Alunos exigem local para estágio
Acadêmicos do curso de medicina do câmpus de Cascavel da Universidade Estadual do Oeste do Paraná (Unioeste) realizaram manifestação ontem exigindo urgência na transformação do Hospital Regional de Cascavel (HRC), que pertence ao Estado, em hospital universitário. Eles apontam que a transformação já deveria ter sido efetivada para atender as necessidades do segundo ano do curso. No próximo ano, 90% das aulas terão que ser práticas, em hospital.
Depois de manifestação na parte da manhã na frente do prédio da reitoria, os alunos foram recebidos pelo reitor Erneldo Schallemberger, a quem entregaram documento, no qual apontam morosidade no processo e falta de transparência. Eles alegam dispor de poucos dados sobre as ações da reitoria para viabilizar a encampação do HRC.

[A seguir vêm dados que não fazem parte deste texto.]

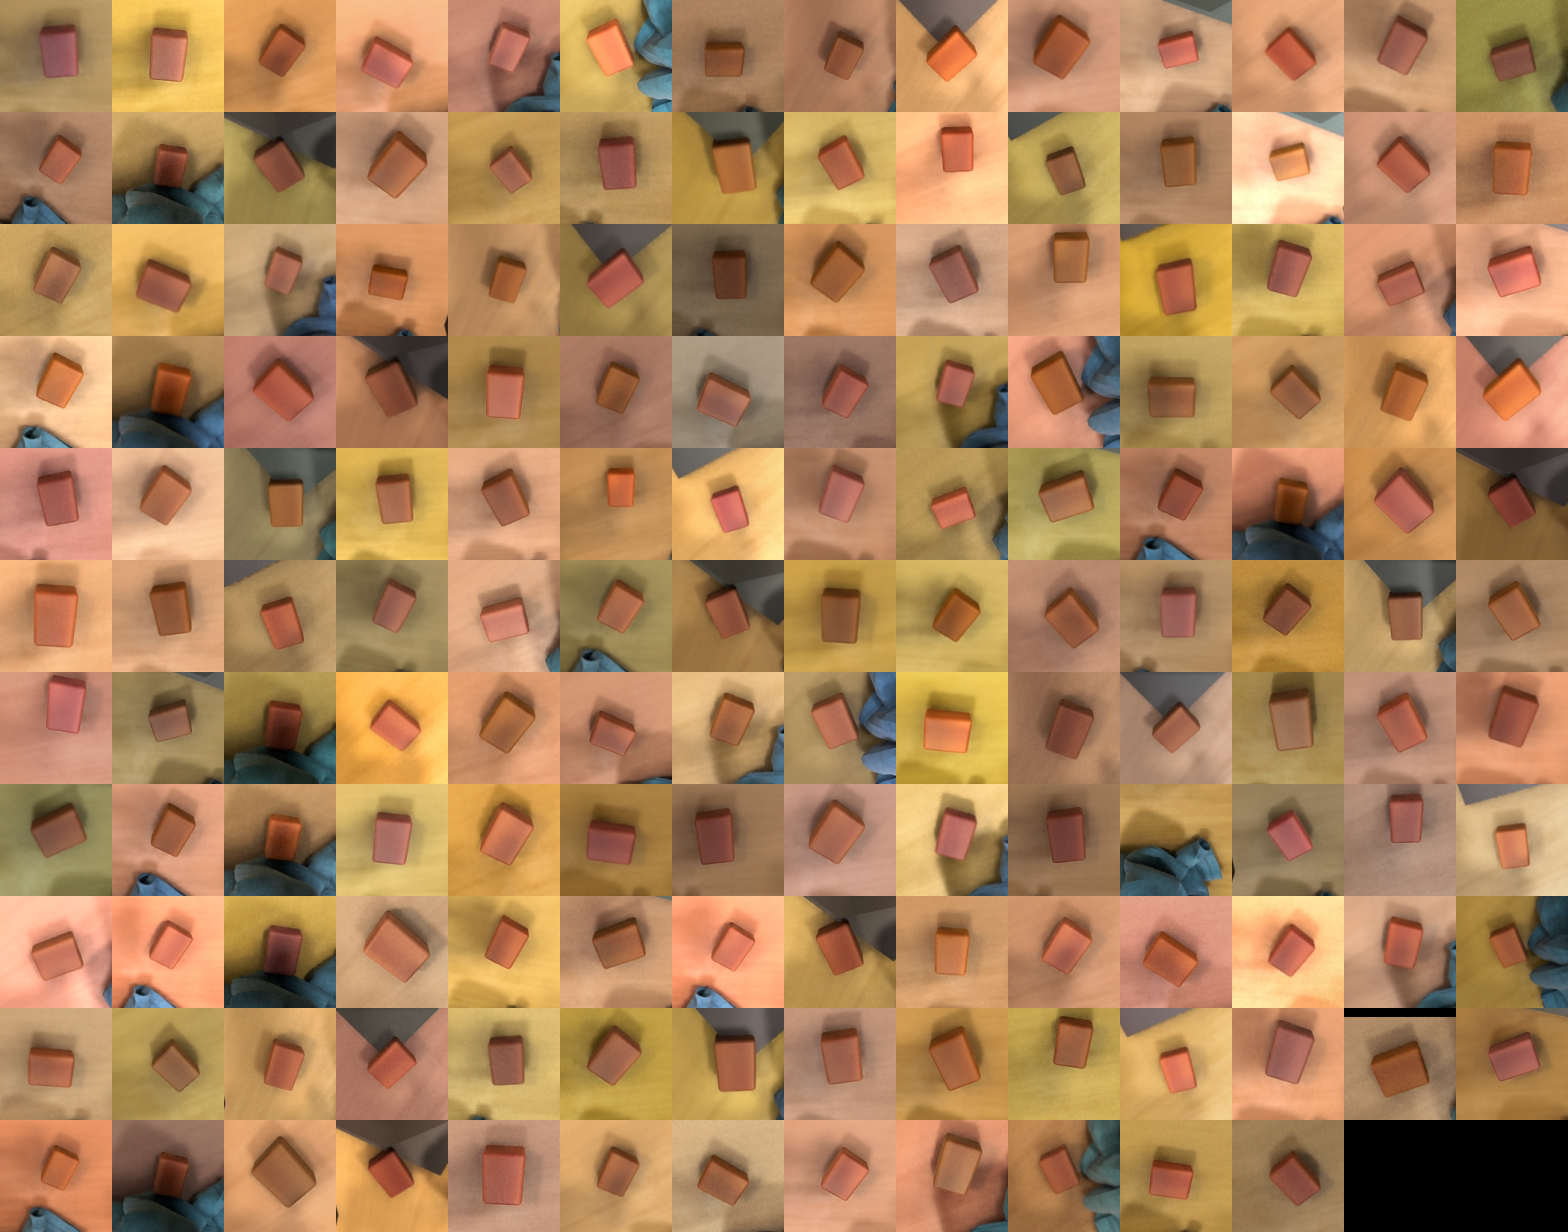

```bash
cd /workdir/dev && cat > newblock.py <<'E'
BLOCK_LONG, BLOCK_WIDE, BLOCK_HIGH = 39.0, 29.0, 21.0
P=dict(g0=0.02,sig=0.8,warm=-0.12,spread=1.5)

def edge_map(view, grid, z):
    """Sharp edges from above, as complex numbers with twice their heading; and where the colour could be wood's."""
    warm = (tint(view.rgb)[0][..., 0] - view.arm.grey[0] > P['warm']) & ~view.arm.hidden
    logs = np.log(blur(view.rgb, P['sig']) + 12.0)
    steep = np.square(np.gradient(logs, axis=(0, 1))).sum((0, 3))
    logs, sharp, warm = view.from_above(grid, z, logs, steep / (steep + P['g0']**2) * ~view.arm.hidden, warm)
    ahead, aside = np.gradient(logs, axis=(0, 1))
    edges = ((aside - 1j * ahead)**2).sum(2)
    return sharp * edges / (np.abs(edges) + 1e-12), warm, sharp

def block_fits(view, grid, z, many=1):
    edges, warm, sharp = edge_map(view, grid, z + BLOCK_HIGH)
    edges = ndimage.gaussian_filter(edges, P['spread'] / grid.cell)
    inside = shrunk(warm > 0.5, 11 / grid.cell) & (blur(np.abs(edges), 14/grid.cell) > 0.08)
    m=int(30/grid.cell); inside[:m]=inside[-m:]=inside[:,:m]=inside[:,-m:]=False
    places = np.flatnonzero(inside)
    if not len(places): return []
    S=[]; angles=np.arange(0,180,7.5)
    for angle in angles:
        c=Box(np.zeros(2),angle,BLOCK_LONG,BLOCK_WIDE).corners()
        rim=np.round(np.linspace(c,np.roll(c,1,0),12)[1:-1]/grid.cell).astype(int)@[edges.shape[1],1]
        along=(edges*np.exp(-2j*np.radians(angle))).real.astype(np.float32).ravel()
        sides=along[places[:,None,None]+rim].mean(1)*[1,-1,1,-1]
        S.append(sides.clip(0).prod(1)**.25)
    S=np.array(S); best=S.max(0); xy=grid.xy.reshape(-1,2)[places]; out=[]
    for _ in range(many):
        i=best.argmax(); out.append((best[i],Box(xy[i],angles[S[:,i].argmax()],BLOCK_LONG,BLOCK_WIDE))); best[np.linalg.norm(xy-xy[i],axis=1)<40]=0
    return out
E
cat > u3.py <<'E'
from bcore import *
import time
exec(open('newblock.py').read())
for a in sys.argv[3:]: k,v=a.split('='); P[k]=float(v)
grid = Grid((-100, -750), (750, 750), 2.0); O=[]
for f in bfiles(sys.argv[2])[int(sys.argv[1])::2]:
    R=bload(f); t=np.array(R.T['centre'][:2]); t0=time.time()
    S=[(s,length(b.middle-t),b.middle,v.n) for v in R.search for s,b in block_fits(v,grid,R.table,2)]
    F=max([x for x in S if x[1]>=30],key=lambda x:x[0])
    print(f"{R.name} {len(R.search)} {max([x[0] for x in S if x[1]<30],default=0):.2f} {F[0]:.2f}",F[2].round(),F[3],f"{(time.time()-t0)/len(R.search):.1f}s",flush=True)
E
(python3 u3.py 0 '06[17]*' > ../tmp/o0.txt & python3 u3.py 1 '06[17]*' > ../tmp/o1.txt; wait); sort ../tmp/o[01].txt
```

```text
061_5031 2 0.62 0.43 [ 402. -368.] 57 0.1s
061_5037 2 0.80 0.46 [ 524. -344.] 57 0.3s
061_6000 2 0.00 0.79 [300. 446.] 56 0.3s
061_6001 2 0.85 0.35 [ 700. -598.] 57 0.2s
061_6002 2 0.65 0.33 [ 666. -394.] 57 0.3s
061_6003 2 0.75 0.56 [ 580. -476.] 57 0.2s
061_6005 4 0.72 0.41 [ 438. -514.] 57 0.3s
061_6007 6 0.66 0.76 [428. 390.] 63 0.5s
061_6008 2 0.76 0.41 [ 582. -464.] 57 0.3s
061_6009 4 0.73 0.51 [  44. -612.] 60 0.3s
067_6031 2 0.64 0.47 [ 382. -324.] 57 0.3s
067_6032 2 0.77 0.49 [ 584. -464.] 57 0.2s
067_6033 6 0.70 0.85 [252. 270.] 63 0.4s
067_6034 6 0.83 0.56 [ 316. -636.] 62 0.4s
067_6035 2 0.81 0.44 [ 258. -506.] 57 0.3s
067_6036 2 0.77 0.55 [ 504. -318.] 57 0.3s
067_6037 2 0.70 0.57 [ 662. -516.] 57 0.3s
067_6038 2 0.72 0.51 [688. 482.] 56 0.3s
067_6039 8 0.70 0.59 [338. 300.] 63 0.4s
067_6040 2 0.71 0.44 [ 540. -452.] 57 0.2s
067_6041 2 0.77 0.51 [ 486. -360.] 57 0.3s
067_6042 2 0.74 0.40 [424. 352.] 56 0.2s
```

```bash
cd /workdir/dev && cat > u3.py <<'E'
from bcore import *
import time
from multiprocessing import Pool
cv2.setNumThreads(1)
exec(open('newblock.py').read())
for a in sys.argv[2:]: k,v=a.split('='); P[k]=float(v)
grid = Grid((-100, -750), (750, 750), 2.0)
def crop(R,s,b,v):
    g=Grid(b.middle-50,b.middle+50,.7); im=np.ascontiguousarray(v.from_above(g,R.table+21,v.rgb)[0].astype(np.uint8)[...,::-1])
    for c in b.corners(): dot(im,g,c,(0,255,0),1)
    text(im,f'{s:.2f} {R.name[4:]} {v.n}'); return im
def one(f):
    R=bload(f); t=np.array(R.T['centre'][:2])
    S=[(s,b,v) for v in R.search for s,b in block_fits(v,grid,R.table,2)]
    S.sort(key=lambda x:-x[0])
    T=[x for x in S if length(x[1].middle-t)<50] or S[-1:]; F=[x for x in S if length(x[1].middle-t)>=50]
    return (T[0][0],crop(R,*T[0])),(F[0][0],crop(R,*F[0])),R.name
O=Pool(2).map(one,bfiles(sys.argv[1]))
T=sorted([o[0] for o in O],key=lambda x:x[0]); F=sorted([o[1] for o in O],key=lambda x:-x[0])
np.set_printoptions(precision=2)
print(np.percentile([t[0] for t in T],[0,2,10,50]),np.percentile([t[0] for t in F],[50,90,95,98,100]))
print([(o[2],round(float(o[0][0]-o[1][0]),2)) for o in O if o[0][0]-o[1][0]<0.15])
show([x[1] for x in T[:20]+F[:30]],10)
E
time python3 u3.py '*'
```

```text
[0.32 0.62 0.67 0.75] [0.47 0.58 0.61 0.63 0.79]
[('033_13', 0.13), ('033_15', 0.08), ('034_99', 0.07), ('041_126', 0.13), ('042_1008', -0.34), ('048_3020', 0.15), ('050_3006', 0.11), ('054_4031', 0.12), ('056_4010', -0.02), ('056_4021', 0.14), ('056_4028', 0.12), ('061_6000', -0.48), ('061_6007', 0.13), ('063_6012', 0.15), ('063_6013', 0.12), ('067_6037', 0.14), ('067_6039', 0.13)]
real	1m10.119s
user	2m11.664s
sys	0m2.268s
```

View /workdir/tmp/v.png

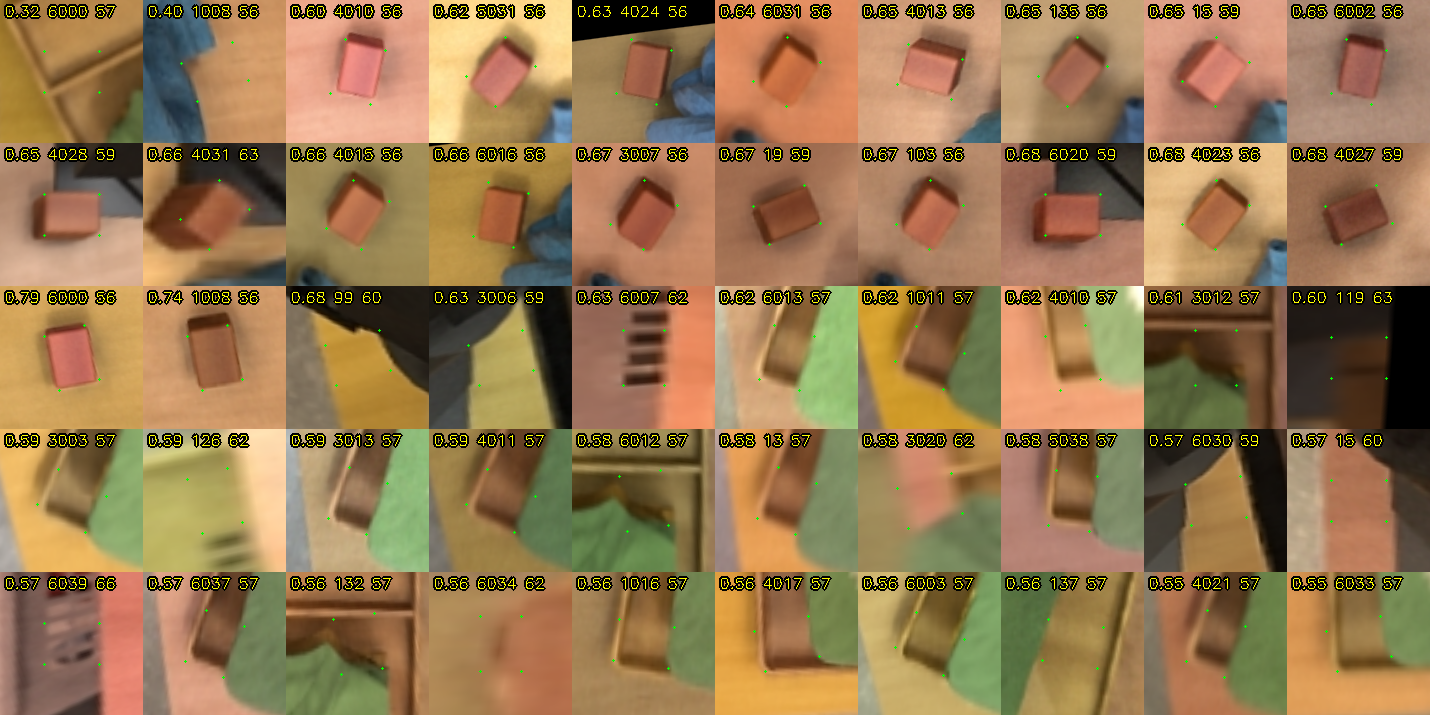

À tarde, a reitoria divulgou a posição de Schallemberger. Segundo o reitor, o processo para a transformação do HRC foi iniciado junto com a aprovação do curso, em 97. Desde então, um grupo formado por representantes da universidade, Estado e instituições de saúde acompanham sua tramitação, agora na Secretaria da Fazenda, porque a questão envolve também recursos financeiros. Schallemberger frisou que há necessidade de superação de questões burocráticas.
O curso de medicina tem 38 alunos no 2º ano e 20 no 1º ano. Eles têm aulas práticas na Policlínica (privada), por compreensão e benevolência de seus diretores, observa Vaina Rodrigues Marcondes, presidente do Centro Acadêmico de Medicina. No entanto, os alunos alegam não ser suficiente esta colaboração. É apenas um quebra galho, afirma a acadêmica Mariela Freire de Freitas, lembrando que é necessário o aprendizado completo, possível com o hospital universitário.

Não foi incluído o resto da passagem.